A glance at the way the right sees the coming culture wars shows how wrong Sparrow is. Quite apart from the fact that the gender make-up of the key decision-making body of the land is more than a symbolic issue, the very idea that the symbolic content of politics can somehow be divorced from the material aspects seems mistaken, almost quaint.
The right understands that symbols are every bit as important as policy details – much more important, in fact. That’s why the Abbott Government and its right-wing cheerleaders are pursuing the climate scientists with such vigour. The right knows that our disintegrating global environment is the largest challenge to the hegemony of capital since Marx. Climate change questions the very fundamentals of neoliberal ideology, including the centrality of economic growth and the idea – explicit in the tenets of monotheistic religions like Christianity – that the natural environment is a resource that exists for the beneficial exploitation of humans.
Right-wingers know they’ve rejoined battle. They’re itching for a fight they think they can win. A typically grandiloquent article today from Nick Cater, who is leaving The Australian, illustrates the point. “The Left will have to man up if it intends to fight back,” Cater intones, with apparently unconscious paternalism, “for the momentum is running against progressive conformity.” For Cater, “the dismissal of Flannery” signals that Tony Abbott’s government “will not bow to political correctness and has little time for the nanny state.”

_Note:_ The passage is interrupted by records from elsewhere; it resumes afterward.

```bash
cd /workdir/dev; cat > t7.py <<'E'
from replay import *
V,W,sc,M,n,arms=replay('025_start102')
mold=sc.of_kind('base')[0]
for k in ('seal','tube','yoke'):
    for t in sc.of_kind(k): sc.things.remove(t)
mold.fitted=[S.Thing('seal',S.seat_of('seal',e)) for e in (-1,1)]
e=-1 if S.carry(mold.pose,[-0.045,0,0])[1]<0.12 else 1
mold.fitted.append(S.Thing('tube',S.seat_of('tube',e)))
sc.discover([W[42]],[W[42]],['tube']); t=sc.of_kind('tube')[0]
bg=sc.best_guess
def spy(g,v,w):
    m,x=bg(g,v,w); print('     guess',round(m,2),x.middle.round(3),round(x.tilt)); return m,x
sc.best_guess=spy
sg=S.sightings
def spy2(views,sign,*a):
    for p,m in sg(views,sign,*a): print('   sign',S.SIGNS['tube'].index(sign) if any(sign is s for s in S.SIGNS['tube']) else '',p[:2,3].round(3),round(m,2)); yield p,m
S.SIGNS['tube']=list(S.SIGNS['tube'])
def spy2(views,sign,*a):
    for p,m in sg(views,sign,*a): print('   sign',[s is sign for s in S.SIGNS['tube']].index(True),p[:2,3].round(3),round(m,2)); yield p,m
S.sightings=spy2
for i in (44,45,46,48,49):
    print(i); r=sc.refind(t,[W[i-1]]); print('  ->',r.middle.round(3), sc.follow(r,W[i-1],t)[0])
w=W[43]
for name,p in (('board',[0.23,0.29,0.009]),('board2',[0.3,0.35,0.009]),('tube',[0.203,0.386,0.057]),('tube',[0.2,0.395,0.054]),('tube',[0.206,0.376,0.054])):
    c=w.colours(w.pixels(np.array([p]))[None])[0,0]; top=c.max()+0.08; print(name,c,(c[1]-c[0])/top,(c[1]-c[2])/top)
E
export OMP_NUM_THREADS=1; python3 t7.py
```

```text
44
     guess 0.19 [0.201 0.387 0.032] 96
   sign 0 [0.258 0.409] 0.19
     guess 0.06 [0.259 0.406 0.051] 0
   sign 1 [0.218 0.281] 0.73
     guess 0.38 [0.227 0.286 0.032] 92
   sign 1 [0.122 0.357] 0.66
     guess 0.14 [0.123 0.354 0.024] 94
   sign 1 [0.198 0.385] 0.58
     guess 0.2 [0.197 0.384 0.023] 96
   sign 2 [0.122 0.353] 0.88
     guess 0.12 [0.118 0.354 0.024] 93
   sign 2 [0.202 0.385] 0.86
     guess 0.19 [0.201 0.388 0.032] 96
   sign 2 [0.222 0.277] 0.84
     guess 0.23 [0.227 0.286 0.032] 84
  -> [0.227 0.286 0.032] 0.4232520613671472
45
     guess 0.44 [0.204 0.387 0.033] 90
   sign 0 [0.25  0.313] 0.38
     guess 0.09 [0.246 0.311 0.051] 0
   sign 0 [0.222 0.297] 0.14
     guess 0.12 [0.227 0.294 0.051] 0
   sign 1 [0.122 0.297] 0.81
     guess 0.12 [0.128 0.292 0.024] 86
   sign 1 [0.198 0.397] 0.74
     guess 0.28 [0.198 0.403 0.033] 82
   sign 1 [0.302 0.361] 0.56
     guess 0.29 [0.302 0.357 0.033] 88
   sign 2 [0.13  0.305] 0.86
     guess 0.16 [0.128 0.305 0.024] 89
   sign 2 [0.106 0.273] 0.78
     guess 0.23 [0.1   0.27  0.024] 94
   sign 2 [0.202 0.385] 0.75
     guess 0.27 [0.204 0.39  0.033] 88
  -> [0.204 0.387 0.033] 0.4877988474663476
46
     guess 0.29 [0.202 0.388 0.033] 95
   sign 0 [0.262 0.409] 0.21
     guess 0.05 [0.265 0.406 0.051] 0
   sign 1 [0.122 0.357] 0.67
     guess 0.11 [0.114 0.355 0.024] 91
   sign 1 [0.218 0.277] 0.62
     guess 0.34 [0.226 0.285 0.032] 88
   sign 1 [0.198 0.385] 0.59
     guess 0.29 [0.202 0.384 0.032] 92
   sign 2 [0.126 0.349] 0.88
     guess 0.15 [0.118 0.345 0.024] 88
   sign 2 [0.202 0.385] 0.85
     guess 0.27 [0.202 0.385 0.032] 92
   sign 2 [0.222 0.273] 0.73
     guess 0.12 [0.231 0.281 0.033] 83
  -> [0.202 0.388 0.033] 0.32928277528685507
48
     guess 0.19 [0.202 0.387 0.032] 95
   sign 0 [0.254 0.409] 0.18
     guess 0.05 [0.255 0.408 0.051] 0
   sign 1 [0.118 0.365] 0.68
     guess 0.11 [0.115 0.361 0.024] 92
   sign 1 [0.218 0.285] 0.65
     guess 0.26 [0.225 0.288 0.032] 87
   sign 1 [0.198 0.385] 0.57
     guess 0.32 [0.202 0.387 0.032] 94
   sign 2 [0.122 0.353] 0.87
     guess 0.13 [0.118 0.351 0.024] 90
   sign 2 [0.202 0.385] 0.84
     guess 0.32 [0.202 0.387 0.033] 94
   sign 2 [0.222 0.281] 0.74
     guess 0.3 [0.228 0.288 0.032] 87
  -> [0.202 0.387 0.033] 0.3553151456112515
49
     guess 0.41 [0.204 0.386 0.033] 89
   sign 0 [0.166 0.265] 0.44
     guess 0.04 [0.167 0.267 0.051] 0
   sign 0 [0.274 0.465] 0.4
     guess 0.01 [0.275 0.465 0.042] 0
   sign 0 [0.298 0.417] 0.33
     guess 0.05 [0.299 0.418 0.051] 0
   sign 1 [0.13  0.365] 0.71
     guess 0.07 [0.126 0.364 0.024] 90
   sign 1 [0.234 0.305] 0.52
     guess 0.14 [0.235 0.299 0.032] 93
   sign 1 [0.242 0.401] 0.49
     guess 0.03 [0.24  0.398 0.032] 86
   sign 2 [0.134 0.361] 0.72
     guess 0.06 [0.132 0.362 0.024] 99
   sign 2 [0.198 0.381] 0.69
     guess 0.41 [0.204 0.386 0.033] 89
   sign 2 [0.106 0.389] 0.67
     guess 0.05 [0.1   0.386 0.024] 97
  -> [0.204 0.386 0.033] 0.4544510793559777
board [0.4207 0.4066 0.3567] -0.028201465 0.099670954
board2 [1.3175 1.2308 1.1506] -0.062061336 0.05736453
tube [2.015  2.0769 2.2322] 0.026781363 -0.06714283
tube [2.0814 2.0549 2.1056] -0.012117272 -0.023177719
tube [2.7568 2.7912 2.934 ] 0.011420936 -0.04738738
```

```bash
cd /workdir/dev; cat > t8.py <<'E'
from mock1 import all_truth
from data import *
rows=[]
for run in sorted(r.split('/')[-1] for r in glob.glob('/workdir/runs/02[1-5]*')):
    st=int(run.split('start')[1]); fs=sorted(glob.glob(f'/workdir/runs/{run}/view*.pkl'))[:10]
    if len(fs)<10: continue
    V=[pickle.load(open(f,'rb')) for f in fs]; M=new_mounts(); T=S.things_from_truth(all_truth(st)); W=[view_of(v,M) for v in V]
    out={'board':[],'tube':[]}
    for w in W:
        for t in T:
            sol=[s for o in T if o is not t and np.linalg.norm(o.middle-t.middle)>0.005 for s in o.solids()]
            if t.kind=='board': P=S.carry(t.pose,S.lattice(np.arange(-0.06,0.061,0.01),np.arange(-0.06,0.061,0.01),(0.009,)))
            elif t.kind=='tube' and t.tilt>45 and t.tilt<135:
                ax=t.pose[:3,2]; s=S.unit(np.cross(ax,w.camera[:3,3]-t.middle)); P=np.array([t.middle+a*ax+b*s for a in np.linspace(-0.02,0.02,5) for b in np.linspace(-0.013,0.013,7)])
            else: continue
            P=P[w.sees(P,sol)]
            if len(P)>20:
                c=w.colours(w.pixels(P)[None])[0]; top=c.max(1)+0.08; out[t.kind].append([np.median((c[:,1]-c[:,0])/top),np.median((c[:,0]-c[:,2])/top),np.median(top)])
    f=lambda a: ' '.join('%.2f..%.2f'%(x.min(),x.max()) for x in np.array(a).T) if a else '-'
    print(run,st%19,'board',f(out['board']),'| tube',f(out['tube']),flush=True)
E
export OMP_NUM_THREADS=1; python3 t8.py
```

Like it or not, the next three years will see bitter battles over culture, the humanities and science. If the left decides not to fight them, they are battles that will be certainly be lost.
As it turns out, I think the left will fight. Indeed, the next three years are likely to see a much wider and more effective mobilisation of progressive sentiment than Tony Abbott and the tacticians at Crosby Textor may have bargained for.
In that respect, this morning’s announcement of the rebirth of the Climate Commission as the crowd-funded and independent Climate Council is a straw in the wind. Only days after its abolition, Flannery and his colleagues at the Commission have reconstituted themselves with the help of a groundswell of community support. As independent analysts, they loom as far more effective critics of Greg Hunt and Tony Abbott’s risible Direct Action policy than they would have been while still formally part of the government.
The rebirth of the Climate Council could not have occurred with anything like this speed and flexibility in the Howard years. It is a sign that the tools for community opposition to Tony Abbott’s agenda are effective and potentially highly disruptive. Like many a general before him, Abbott may soon realise that getting into a culture war is much easier than getting out.